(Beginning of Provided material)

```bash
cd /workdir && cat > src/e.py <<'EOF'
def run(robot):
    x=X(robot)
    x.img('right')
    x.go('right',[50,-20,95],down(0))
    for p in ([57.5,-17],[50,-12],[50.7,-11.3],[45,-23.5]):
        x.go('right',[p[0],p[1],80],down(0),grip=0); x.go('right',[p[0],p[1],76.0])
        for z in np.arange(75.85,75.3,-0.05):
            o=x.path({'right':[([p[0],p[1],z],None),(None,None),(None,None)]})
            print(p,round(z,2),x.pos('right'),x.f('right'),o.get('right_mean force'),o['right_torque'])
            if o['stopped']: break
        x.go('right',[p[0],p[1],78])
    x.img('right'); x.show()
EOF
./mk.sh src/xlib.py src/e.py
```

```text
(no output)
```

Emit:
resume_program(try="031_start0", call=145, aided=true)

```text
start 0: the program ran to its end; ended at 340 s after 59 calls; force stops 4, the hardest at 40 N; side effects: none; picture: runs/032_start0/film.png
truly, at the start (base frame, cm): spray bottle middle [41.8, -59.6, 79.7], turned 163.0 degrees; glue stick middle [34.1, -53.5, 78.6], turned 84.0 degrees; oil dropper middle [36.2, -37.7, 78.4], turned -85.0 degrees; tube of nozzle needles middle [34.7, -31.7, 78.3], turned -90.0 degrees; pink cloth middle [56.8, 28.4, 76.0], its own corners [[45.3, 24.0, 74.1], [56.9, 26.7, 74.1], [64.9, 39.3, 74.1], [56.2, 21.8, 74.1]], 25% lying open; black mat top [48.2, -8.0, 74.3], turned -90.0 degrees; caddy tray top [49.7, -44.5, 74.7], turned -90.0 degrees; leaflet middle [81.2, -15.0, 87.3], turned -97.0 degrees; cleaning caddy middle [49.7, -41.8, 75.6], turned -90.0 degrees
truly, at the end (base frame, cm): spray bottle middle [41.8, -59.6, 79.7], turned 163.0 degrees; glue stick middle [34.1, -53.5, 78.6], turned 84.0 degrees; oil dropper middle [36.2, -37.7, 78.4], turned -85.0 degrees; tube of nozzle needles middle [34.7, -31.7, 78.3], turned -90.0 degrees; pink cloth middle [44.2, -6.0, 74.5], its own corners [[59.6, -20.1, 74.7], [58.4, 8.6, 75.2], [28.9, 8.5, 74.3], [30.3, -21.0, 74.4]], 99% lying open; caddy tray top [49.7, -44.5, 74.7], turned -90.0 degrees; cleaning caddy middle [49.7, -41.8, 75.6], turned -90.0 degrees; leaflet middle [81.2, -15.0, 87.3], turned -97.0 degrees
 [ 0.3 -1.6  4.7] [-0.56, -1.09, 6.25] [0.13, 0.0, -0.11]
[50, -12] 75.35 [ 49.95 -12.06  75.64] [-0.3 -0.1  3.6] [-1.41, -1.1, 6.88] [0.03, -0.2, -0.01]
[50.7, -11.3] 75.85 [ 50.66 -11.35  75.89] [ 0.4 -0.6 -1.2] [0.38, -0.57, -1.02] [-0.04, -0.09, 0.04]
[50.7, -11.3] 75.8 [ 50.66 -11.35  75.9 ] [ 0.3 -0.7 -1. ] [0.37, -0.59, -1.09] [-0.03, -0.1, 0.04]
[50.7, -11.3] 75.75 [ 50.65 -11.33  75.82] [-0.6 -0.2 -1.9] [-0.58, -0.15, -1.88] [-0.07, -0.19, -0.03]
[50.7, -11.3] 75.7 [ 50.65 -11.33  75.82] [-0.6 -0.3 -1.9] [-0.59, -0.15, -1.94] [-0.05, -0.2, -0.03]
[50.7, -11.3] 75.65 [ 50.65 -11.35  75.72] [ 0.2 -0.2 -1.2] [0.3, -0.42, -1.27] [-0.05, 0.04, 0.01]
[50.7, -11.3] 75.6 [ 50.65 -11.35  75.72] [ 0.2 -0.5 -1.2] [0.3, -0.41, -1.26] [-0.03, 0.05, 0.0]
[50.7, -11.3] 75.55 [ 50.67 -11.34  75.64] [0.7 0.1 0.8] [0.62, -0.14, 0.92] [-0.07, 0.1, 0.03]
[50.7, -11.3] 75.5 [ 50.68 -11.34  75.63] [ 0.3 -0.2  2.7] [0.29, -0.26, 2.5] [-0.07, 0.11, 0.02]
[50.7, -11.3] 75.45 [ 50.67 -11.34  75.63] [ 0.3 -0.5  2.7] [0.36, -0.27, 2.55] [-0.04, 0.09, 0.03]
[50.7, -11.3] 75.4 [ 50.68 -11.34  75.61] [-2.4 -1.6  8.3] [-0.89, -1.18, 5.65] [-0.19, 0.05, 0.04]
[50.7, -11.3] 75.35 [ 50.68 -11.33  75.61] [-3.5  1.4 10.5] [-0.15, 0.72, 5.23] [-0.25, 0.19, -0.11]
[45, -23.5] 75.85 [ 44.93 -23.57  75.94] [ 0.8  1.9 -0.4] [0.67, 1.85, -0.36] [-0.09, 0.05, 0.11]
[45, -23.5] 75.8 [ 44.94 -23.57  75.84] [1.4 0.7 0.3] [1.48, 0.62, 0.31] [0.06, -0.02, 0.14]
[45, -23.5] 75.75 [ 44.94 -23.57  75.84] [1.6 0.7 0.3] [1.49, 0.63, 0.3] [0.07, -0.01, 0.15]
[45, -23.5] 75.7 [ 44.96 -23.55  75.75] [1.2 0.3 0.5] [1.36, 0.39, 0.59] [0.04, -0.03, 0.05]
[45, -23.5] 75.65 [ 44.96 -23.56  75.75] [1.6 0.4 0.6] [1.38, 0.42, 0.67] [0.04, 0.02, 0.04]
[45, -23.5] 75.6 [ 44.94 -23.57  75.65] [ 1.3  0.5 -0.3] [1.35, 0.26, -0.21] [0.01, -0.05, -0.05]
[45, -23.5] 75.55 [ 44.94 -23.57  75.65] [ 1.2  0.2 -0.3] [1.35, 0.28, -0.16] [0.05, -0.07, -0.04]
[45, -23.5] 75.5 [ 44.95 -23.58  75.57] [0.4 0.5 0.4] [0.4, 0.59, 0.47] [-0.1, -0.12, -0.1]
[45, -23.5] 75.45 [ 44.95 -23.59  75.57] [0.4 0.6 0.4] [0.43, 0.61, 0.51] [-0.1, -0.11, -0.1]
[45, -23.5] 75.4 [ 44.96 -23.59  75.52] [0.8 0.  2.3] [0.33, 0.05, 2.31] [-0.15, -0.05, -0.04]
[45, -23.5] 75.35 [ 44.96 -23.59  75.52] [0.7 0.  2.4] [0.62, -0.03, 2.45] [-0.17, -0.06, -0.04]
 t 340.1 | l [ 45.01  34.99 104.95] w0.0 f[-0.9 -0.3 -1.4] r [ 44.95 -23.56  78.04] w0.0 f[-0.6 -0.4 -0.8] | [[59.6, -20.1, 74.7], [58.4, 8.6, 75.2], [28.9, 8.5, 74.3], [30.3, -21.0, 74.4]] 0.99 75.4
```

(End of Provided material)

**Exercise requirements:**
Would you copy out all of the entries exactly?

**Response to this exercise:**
```bash
cd /workdir && cat > src/e.py <<'EOF'
def run(robot):
    x=X(robot)
    x.img('right')
    x.go('right',[50,-20,95],down(0))
    for p in ([57.5,-17],[50,-12],[50.7,-11.3],[45,-23.5]):
        x.go('right',[p[0],p[1],80],down(0),grip=0); x.go('right',[p[0],p[1],76.0])
        for z in np.arange(75.85,75.3,-0.05):
            o=x.path({'right':[([p[0],p[1],z],None),(None,None),(None,None)]})
            print(p,round(z,2),x.pos('right'),x.f('right'),o.get('right_mean force'),o['right_torque'])
            if o['stopped']: break
        x.go('right',[p[0],p[1],78])
    x.img('right'); x.show()
EOF
./mk.sh src/xlib.py src/e.py
```

```text
(no output)
```

Emit:
resume_program(try="031_start0", call=145, aided=true)

```text
start 0: the program ran to its end; ended at 340 s after 59 calls; force stops 4, the hardest at 40 N; side effects: none; picture: runs/032_start0/film.png
truly, at the start (base frame, cm): spray bottle middle [41.8, -59.6, 79.7], turned 163.0 degrees; glue stick middle [34.1, -53.5, 78.6], turned 84.0 degrees; oil dropper middle [36.2, -37.7, 78.4], turned -85.0 degrees; tube of nozzle needles middle [34.7, -31.7, 78.3], turned -90.0 degrees; pink cloth middle [56.8, 28.4, 76.0], its own corners [[45.3, 24.0, 74.1], [56.9, 26.7, 74.1], [64.9, 39.3, 74.1], [56.2, 21.8, 74.1]], 25% lying open; black mat top [48.2, -8.0, 74.3], turned -90.0 degrees; caddy tray top [49.7, -44.5, 74.7], turned -90.0 degrees; leaflet middle [81.2, -15.0, 87.3], turned -97.0 degrees; cleaning caddy middle [49.7, -41.8, 75.6], turned -90.0 degrees
truly, at the end (base frame, cm): spray bottle middle [41.8, -59.6, 79.7], turned 163.0 degrees; glue stick middle [34.1, -53.5, 78.6], turned 84.0 degrees; oil dropper middle [36.2, -37.7, 78.4], turned -85.0 degrees; tube of nozzle needles middle [34.7, -31.7, 78.3], turned -90.0 degrees; pink cloth middle [44.2, -6.0, 74.5], its own corners [[59.6, -20.1, 74.7], [58.4, 8.6, 75.2], [28.9, 8.5, 74.3], [30.3, -21.0, 74.4]], 99% lying open; caddy tray top [49.7, -44.5, 74.7], turned -90.0 degrees; cleaning caddy middle [49.7, -41.8, 75.6], turned -90.0 degrees; leaflet middle [81.2, -15.0, 87.3], turned -97.0 degrees
 [ 0.3 -1.6  4.7] [-0.56, -1.09, 6.25] [0.13, 0.0, -0.11]
[50, -12] 75.35 [ 49.95 -12.06  75.64] [-0.3 -0.1  3.6] [-1.41, -1.1, 6.88] [0.03, -0.2, -0.01]
[50.7, -11.3] 75.85 [ 50.66 -11.35  75.89] [ 0.4 -0.6 -1.2] [0.38, -0.57, -1.02] [-0.04, -0.09, 0.04]
[50.7, -11.3] 75.8 [ 50.66 -11.35  75.9 ] [ 0.3 -0.7 -1. ] [0.37, -0.59, -1.09] [-0.03, -0.1, 0.04]
[50.7, -11.3] 75.75 [ 50.65 -11.33  75.82] [-0.6 -0.2 -1.9] [-0.58, -0.15, -1.88] [-0.07, -0.19, -0.03]
[50.7, -11.3] 75.7 [ 50.65 -11.33  75.82] [-0.6 -0.3 -1.9] [-0.59, -0.15, -1.94] [-0.05, -0.2, -0.03]
[50.7, -11.3] 75.65 [ 50.65 -11.35  75.72] [ 0.2 -0.2 -1.2] [0.3, -0.42, -1.27] [-0.05, 0.04, 0.01]
[50.7, -11.3] 75.6 [ 50.65 -11.35  75.72] [ 0.2 -0.5 -1.2] [0.3, -0.41, -1.26] [-0.03, 0.05, 0.0]
[50.7, -11.3] 75.55 [ 50.67 -11.34  75.64] [0.7 0.1 0.8] [0.62, -0.14, 0.92] [-0.07, 0.1, 0.03]
[50.7, -11.3] 75.5 [ 50.68 -11.34  75.63] [ 0.3 -0.2  2.7] [0.29, -0.26, 2.5] [-0.07, 0.11, 0.02]
[50.7, -11.3] 75.45 [ 50.67 -11.34  75.63] [ 0.3 -0.5  2.7] [0.36, -0.27, 2.55] [-0.04, 0.09, 0.03]
[50.7, -11.3] 75.4 [ 50.68 -11.34  75.61] [-2.4 -1.6  8.3] [-0.89, -1.18, 5.65] [-0.19, 0.05, 0.04]
[50.7, -11.3] 75.35 [ 50.68 -11.33  75.61] [-3.5  1.4 10.5] [-0.15, 0.72, 5.23] [-0.25, 0.19, -0.11]
[45, -23.5] 75.85 [ 44.93 -23.57  75.94] [ 0.8  1.9 -0.4] [0.67, 1.85, -0.36] [-0.09, 0.05, 0.11]
[45, -23.5] 75.8 [ 44.94 -23.57  75.84] [1.4 0.7 0.3] [1.48, 0.62, 0.31] [0.06, -0.02, 0.14]
[45, -23.5] 75.75 [ 44.94 -23.57  75.84] [1.6 0.7 0.3] [1.49, 0.63, 0.3] [0.07, -0.01, 0.15]
[45, -23.5] 75.7 [ 44.96 -23.55  75.75] [1.2 0.3 0.5] [1.36, 0.39, 0.59] [0.04, -0.03, 0.05]
[45, -23.5] 75.65 [ 44.96 -23.56  75.75] [1.6 0.4 0.6] [1.38, 0.42, 0.67] [0.04, 0.02, 0.04]
[45, -23.5] 75.6 [ 44.94 -23.57  75.65] [ 1.3  0.5 -0.3] [1.35, 0.26, -0.21] [0.01, -0.05, -0.05]
[45, -23.5] 75.55 [ 44.94 -23.57  75.65] [ 1.2  0.2 -0.3] [1.35, 0.28, -0.16] [0.05, -0.07, -0.04]
[45, -23.5] 75.5 [ 44.95 -23.58  75.57] [0.4 0.5 0.4] [0.4, 0.59, 0.47] [-0.1, -0.12, -0.1]
[45, -23.5] 75.45 [ 44.95 -23.59  75.57] [0.4 0.6 0.4] [0.43, 0.61, 0.51] [-0.1, -0.11, -0.1]
[45, -23.5] 75.4 [ 44.96 -23.59  75.52] [0.8 0.  2.3] [0.33, 0.05, 2.31] [-0.15, -0.05, -0.04]
[45, -23.5] 75.35 [ 44.96 -23.59  75.52] [0.7 0.  2.4] [0.62, -0.03, 2.45] [-0.17, -0.06, -0.04]
 t 340.1 | l [ 45.01  34.99 104.95] w0.0 f[-0.9 -0.3 -1.4] r [ 44.95 -23.56  78.04] w0.0 f[-0.6 -0.4 -0.8] | [[59.6, -20.1, 74.7], [58.4, 8.6, 75.2], [28.9, 8.5, 74.3], [30.3, -21.0, 74.4]] 0.99 75.4
```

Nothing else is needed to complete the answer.